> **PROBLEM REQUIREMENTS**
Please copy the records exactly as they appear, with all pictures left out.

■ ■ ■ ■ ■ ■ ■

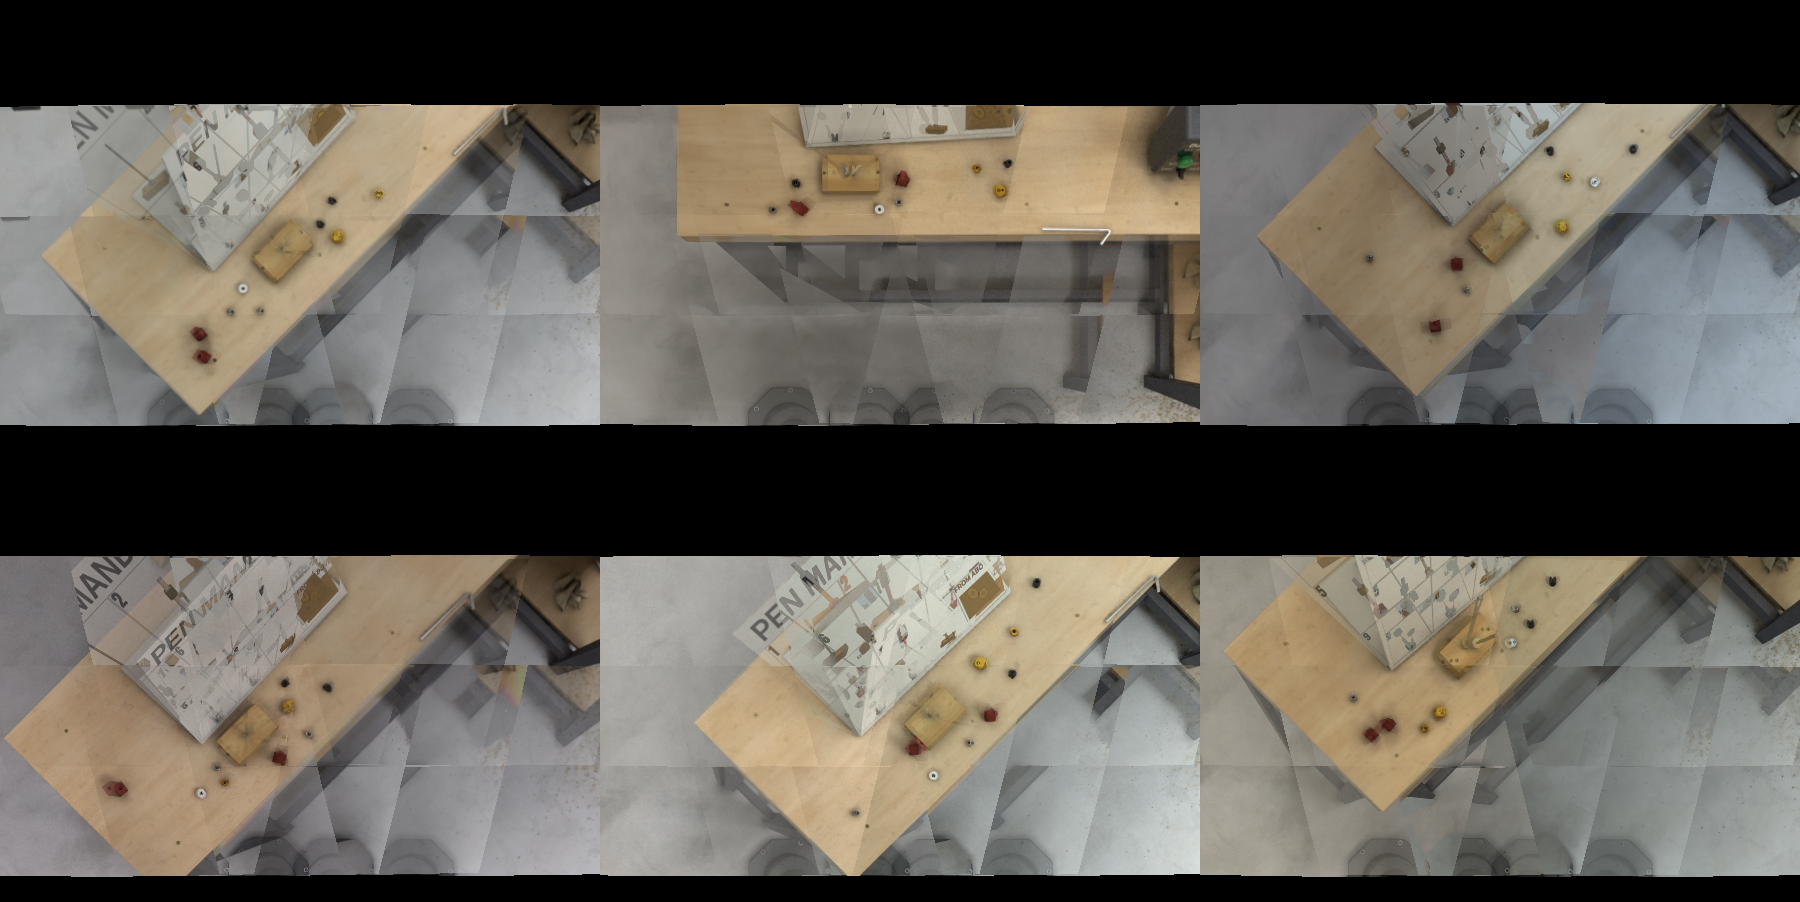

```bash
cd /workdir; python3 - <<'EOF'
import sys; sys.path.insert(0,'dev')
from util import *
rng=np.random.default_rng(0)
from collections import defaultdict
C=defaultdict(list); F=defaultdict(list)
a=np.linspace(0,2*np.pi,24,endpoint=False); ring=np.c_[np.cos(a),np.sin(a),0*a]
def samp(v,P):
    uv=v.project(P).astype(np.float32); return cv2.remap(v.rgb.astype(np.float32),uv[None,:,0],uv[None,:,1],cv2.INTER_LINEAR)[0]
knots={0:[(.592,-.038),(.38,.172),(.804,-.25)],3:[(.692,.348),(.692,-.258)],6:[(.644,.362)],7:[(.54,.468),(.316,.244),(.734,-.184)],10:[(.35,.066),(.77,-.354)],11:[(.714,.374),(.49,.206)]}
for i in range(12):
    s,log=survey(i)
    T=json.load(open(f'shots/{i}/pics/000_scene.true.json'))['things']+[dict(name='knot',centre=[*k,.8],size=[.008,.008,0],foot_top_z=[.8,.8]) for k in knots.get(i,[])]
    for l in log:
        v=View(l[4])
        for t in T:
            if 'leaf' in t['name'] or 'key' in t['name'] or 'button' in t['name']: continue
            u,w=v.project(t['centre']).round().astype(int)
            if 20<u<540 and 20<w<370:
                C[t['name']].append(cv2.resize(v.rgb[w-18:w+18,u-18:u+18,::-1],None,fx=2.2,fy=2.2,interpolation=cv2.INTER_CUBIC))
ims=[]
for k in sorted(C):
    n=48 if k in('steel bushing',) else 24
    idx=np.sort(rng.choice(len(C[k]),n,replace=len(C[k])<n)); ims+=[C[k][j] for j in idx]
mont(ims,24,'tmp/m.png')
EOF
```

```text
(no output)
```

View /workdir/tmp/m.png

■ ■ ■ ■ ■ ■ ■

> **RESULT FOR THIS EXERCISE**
```bash
cd /workdir; python3 - <<'EOF'
import sys; sys.path.insert(0,'dev')
from util import *
rng=np.random.default_rng(0)
from collections import defaultdict
C=defaultdict(list); F=defaultdict(list)
a=np.linspace(0,2*np.pi,24,endpoint=False); ring=np.c_[np.cos(a),np.sin(a),0*a]
def samp(v,P):
    uv=v.project(P).astype(np.float32); return cv2.remap(v.rgb.astype(np.float32),uv[None,:,0],uv[None,:,1],cv2.INTER_LINEAR)[0]
knots={0:[(.592,-.038),(.38,.172),(.804,-.25)],3:[(.692,.348),(.692,-.258)],6:[(.644,.362)],7:[(.54,.468),(.316,.244),(.734,-.184)],10:[(.35,.066),(.77,-.354)],11:[(.714,.374),(.49,.206)]}
for i in range(12):
    s,log=survey(i)
    T=json.load(open(f'shots/{i}/pics/000_scene.true.json'))['things']+[dict(name='knot',centre=[*k,.8],size=[.008,.008,0],foot_top_z=[.8,.8]) for k in knots.get(i,[])]
    for l in log:
        v=View(l[4])
        for t in T:
            if 'leaf' in t['name'] or 'key' in t['name'] or 'button' in t['name']: continue
            u,w=v.project(t['centre']).round().astype(int)
            if 20<u<540 and 20<w<370:
                C[t['name']].append(cv2.resize(v.rgb[w-18:w+18,u-18:u+18,::-1],None,fx=2.2,fy=2.2,interpolation=cv2.INTER_CUBIC))
ims=[]
for k in sorted(C):
    n=48 if k in('steel bushing',) else 24
    idx=np.sort(rng.choice(len(C[k]),n,replace=len(C[k])<n)); ims+=[C[k][j] for j in idx]
mont(ims,24,'tmp/m.png')
EOF
```

```text
(no output)
```

View /workdir/tmp/m.png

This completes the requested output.